本研究旨在针对生猪屠宰场开展研究，解析动物体表及加工区域表面的耐药组（resistome）与毒力组（virulome）特征，追踪食品生产链中可能存在的污染风险。依赖培养的检测方法（culture-dependent methods）显示，动物体表与加工区域表面均存在高微生物污染水平，污染菌以嗜温菌（mesophilic）及病原菌（pathogenic bacteria）为主，主要集中于麻醉区（AA和AS），其次为“烫毛脱毛（scorching and whip）”区（FA和FS），终产品（end products）中亦检出此类污染。为评估抗生素抗性及毒力决定因子的潜在风险，本研究对选定区域/样本的分离株（isolates）进行鸟枪宏基因组DNA测序（shotgun metagenomic DNA-sequencing），结果显示抗生素抗性基因（antibiotic resistance genes, ARGs）的多样性与丰度均较高：麻醉区（AA和AS）检出55~62个ARGs，“动物抵达区”（MA和MS）检出35~40个ARGs。

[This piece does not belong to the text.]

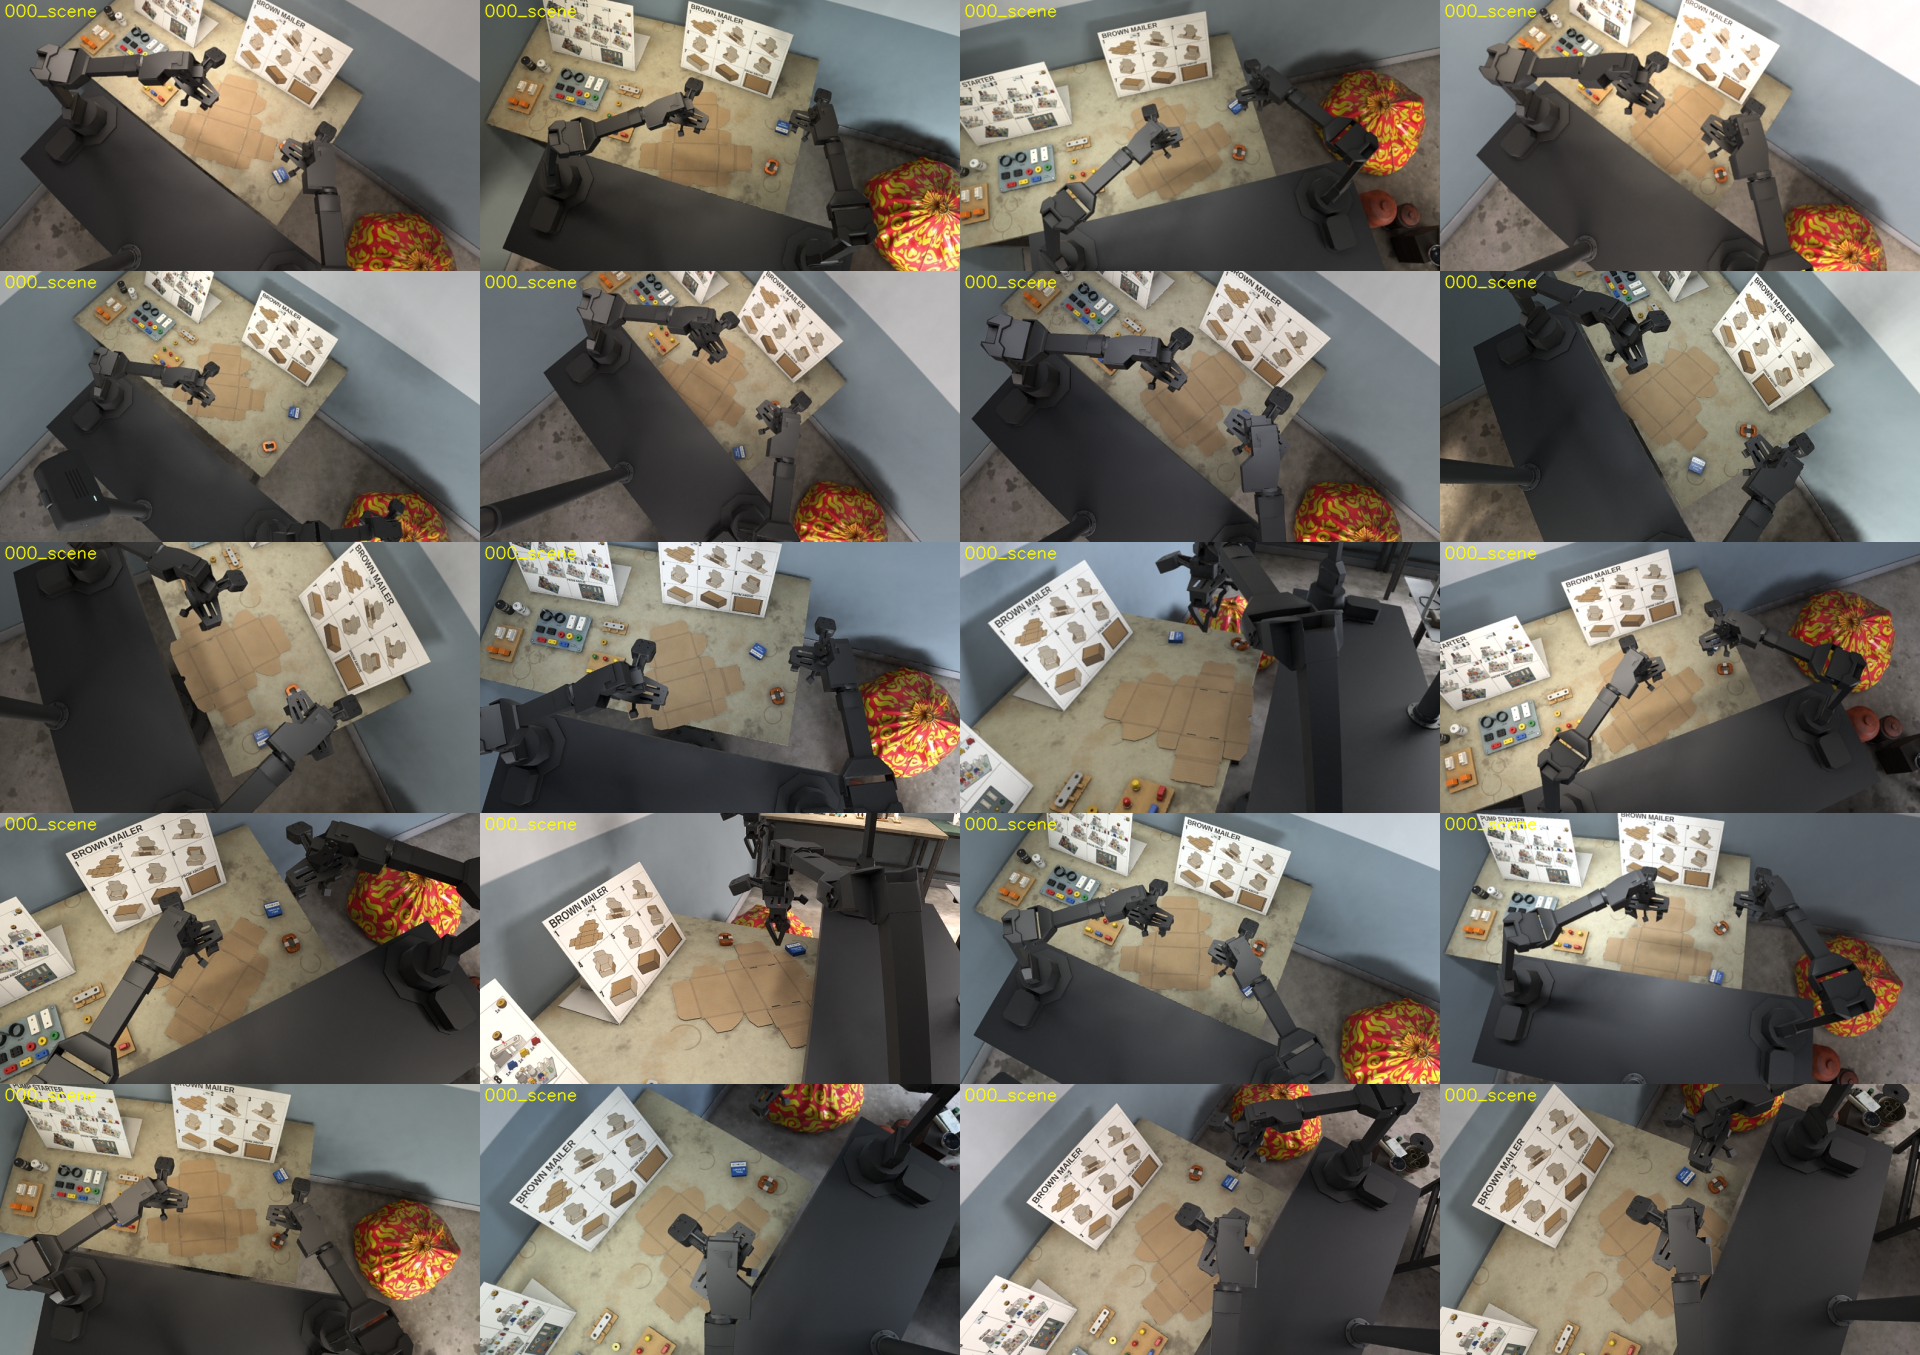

但“烫毛脱毛（scorching and whip）”区（FA和FS）的ARGs丰度显著降低（仅1~6个），提示烫毛脱毛工序（scalding and depilating process，即位于“麻醉区”与“烫毛脱毛区”之间的中间工序）可使细菌载量降低1~3 log10，同时也减少了耐药组的丰度。“动物抵达区”（60%~65%）与麻醉区（56%）中，抗生素灭活酶基因（antibiotic-inactivating enzyme genes）的高检出率主要由氨基糖苷类（aminoglycoside，46%~51%）与林可酰胺类（lincosamide，14%~19%）抗性基因构成，但这与生猪治疗中最常用的抗生素——四环素类（tetracyclines）与β-内酰胺类（beta-lactams）——的选择压力并不相符。与ARGs不同，部分产品（如肾脏）在开膛剔骨工序（evisceration）后检出的毒力基因数量更多，这反映出当前卫生操作存在不足。部分产品中检出了超过19种通用毒力特征，主要包括黏附、分泌系统、趋化与运动、侵袭及运动相关因子。但从屠宰流程初始阶段的几乎所有样本中，均检出了免疫逃逸决定因子（immune evasion determinants），其中麻醉区的检出量最高。本研究结论认为，生猪屠宰场的主要污染来源有两处：一是动物体表携带的微生物，二是开膛剔骨工序引入的微生物。因此，将防控措施（如强化消毒流程）聚焦于这两处污染来源区域，可降低食品安全与消费者健康风险——因为抗生素抗性与毒力决定因子可能会扩散至终产品与环境中；此外，ARGs与毒力性状还会加重病原菌的临床治疗难度。